原來彩棠的表哥是外院的小廝,平日裡跟著採買的車輛進出,上次出府採買時,他中途消失了一段時間,便是去找天香樓的相好,一個叫嬌奴的妓子了。
據說,那嬌奴犯病的時間隻比綠黛早一個時辰。
這病是怎麼帶進來的,可想而知。
而彩棠本就是大丫頭,與她接觸最多的便是另外三個,四人平日裡又頗為親密,再加上雖為丫頭,卻也嬌養慣了,先後中招也不奇怪。
彩霞三個隻是移出去養病,好了還會再回來,彩棠卻是被大太太下令,打了板子要發賣出去。
四個大丫頭一夕之間全都抬了出去,公子身邊便空了下來。
有想法、有心志的小丫鬟又何止我一個?
但小丫鬟們已經接連被公子轟出來好幾撥,從一開始的躍躍欲試,到如今膽戰心驚。
說來彩霞四人並不是一點錯都不會犯的人,公子卻能容忍,這是為何?
一來是因為他心中自有氣度。
二則他不喜歡用不熟悉的人。
三則嘛彩霞四人若無實在的本事傍身,又豈能在公子身邊多年屹立不倒。
這是我觀察多時得出的結論。
翌日一早,主屋中傳來響動,大家卻面面相覷,誰都不敢妄動。
我端了銅盆推門進去。
見隻有我一人進來伺候,公子什麼也沒問。
他已自行穿好了衣服鞋襪,走過來就著熱水洗了臉,起身時,我將折好的帕子遞了過去。
他睨了我一眼,伸手接過,沒有言語。
不說話,便是個好兆頭。
擦了臉,他將帕子遞給我便轉身走了。
外面桌上已經擺好了早飯。
一個叫夏兒的小丫鬟搶著上前布菜。
我瞧了她一眼,不動聲色地往後退。
沒過多久,就聽見「嗒」的一聲摔勺子的聲音。
夏兒被嚇得連退幾步,驚惶之色顯而易見。
我往桌上一瞟,原來夏兒自作主張將佐粥的醬菜移到了最邊上。
可那是公子早上最常吃的東西。
「爺早上胃口不佳,是以所食清淡,又恐辦差途中腹飢,是以早上多以醬菜就粥,便能打開些許胃口,才能多吃些糕餅之類的墊肚的東西。
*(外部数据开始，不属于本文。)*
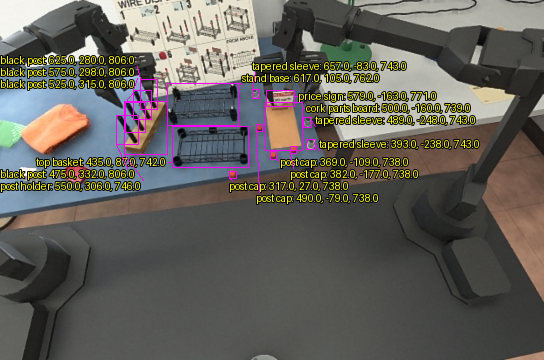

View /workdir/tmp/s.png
」
這是彩霞被抬出去之前親口告訴我的。
4
彩霞幾人得了熱症,說是好了還能再回來,但城中得了這病之後撐不過去的大有人在。
隻是大家都沒有明白地說出口罷了。
那時抬她的人還沒來,她躺在屋中呻吟哀嘆,連連要水喝。
但這病傳染,不僅沒人敢進去,還都離得遠遠的,生怕沾染上。